MAKING A NEW PHEASANT   THE DARK LADY AMHERST

          The project to create a new pheasant was started thirty years ago.  In spite of my knowledge of the aviculture world's prejudice against hybrids, hybridizing was the only route I had to reach my goal.  I was going to transfer the Dark Throated Golden gene to the Lady Amherst and carry it on through enough generations that I would end up with a nearly pure Dark Lady Amherst.  My goal was to work long enough with these hybrids  to breed out all Golden genes.  This would take decades, perhaps the rest of my life.  I had always found the Lady Amherst more graceful and basically more attractive than the Golden.  I like the body shape and longer arched tail of the Lady Amherst.  The only thing wrong with the Lady Amherst was the lack of any color mutations.  The Golden had several.  This was the perfect place for my interference - a chance to make a new color Amherst.

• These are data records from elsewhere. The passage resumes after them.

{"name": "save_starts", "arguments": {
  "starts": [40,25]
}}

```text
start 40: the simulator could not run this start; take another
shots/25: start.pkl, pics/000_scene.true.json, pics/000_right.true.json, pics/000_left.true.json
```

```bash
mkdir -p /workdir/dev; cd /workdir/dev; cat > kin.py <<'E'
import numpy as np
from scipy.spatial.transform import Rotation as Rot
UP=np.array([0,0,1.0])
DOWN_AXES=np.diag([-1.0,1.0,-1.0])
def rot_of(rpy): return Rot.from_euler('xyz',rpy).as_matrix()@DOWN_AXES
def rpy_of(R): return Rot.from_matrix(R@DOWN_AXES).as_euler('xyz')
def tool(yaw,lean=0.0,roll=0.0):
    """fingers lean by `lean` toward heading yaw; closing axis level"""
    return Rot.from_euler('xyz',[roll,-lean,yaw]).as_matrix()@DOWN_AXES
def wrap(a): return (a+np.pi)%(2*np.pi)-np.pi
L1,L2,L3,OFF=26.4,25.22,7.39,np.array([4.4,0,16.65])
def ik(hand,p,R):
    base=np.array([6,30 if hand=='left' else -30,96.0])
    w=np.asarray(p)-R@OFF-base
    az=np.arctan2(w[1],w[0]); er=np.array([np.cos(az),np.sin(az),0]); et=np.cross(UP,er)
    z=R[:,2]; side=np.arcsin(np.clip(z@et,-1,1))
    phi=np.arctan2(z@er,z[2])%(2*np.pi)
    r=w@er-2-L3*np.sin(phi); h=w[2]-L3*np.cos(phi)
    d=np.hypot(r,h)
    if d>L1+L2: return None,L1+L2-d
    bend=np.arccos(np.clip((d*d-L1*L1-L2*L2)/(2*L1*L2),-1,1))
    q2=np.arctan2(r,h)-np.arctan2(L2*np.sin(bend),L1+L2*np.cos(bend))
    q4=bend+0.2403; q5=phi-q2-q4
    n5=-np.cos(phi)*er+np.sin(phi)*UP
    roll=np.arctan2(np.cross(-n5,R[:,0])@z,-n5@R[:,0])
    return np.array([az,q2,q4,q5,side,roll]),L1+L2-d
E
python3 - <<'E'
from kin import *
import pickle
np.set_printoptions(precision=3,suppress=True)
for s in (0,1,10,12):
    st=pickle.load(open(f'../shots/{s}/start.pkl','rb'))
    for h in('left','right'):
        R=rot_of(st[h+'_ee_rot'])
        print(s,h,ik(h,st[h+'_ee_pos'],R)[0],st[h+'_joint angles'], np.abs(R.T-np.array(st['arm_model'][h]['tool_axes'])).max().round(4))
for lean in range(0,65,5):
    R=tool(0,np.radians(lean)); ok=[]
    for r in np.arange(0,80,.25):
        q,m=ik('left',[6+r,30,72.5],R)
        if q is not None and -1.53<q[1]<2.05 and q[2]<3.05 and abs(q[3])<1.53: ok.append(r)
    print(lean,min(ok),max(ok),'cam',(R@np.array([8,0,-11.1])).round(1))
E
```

I also have had a lifelong love affair with feathers.  They're mystical - pure magic.  They're colorful, light weight, durable, and replaceable.  I am an artist and have often used feathers in my work.  I started raising birds before becoming an artist, raising them for their beauty and I always saved the prettiest feathers.  Using feathers in my artwork meant that I could enjoy their beauty all the time and also be able to share them with others.  Thus the idea of creating totally new feathers to work with was very exciting.  To have never-before-seen feathers and to create a new pheasant was too great a temptation to resist.  I had to try.

Even as I began the first crossings of Dark Throated Golden and Lady Amherst pheasants,  I knew that the making of hybrids was, and is, taboo.  I have never quite understood this since plant hybrids have always been highly regarded.  Perhaps it has something to do with plants being stationary and animals mobile.  Whichever kingdom one deals with, to me the key is keeping good records and tagging all offspring.

The real problem comes down to the honesty of the breeder.  There is no problem making a hybrid.  The problem is making a hybrid and selling it as pure.  The breeder of any plant or animal needs to keep written records of all crosses and offspring clearly marked.  My birds have always been tagged and written records kept for each for more than thirty years.

I knew that the Ruffed Pheasants were very closely related.  Goldens (Chrysolophus pictus) and Lady Amhersts (Chrysolophus amherstiae) when bred create totally fertile offspring.  This fact made my project if not easy at least possible.  The first crosses produced as expected normal colored offspring all carrying the gene for the Dark Throated color and all being 50% Lady Amherst.  I always did at least two crosses with unrelated birds to keep the gene pool as diversified as possible for the next years crosses.  This allowed me to make the necessary crosses without breeding siblings, which would weaken my gene pool.  The next year these first offspring were bred to produce dark colored 50% Lady Amherst.  These dark hybrids were then bred the following year to full blooded Lady Amherst birds of different lineage.  These crosses produced all normal colored hybrids as expected.  They had 25% more Lady Amherst genes than the original crosses. 

Never did I sell or give away a hybrid.  Those hybrids that had served their purpose, were released on my farm to live out their lives in freedom.  Most became prey for foxes, owl, coyotes, raccoons or dogs.  I have never been successful at getting a wild population of Lady Amherst  pheasants established on my property.  The predators always win.

After almost a decade of breeding I became discouraged.  I had made progress but my birds sure didn't look like Amhersts.  But I was inspired about this time by a chance encounter with an unusual pheasant.  I was in Thailand for the World Pheasant Association Symposium in 1986.  We were visiting several private breeders' collections of pheasants.  While we were touring the collection of Suvit Chanvarasuth, he showed us his prize pheasants.  He called them Siberian Lady Amherst.  He said he paid more than ten thousand U.S. dollars for the pair, which he said he bought from a Chinese breeder.  I was astounded by a new color Lady Amherst.  However, the more I studied the colors on these new and beautiful birds, the more I felt that they were nothing more than Yellow Lady Amherst.

This Siberian Lady Amherst did not look like a hybrid.  It was a Lady Amherst but with no reds or oranges.  It had a very pale yellow crest.  It still had black and white hackle feathers with all the dark iridescent greens and blues on the wings and body.  This was just the inspiration I needed to continue on my journey to a Dark Lady Amherst.

I had also started the process of making a Yellow Lady Amherst, before my chance encounter in Thailand.  Thus seeing what I felt was the end product really inspired me to keep working on my own projects. 

Thus with renewed vigor, I continued the same process.  I repeated this process over and over for three decades.  The result is a dark bird which breeds true with all the characteristics, other than color, of a Lady Amherst.  Now after over thirty years, I have my beautiful new pheasants, the Dark Lady Amherst, the Yellow Amherst and the Salmon Amherst.

These birds still need help.  There has been some inbreeding even with the extra crosses I've tried to make over the years.  They should be crossed with new lines of wild caught Lady Amherst to keep them healthy.  They could easily get too inbred.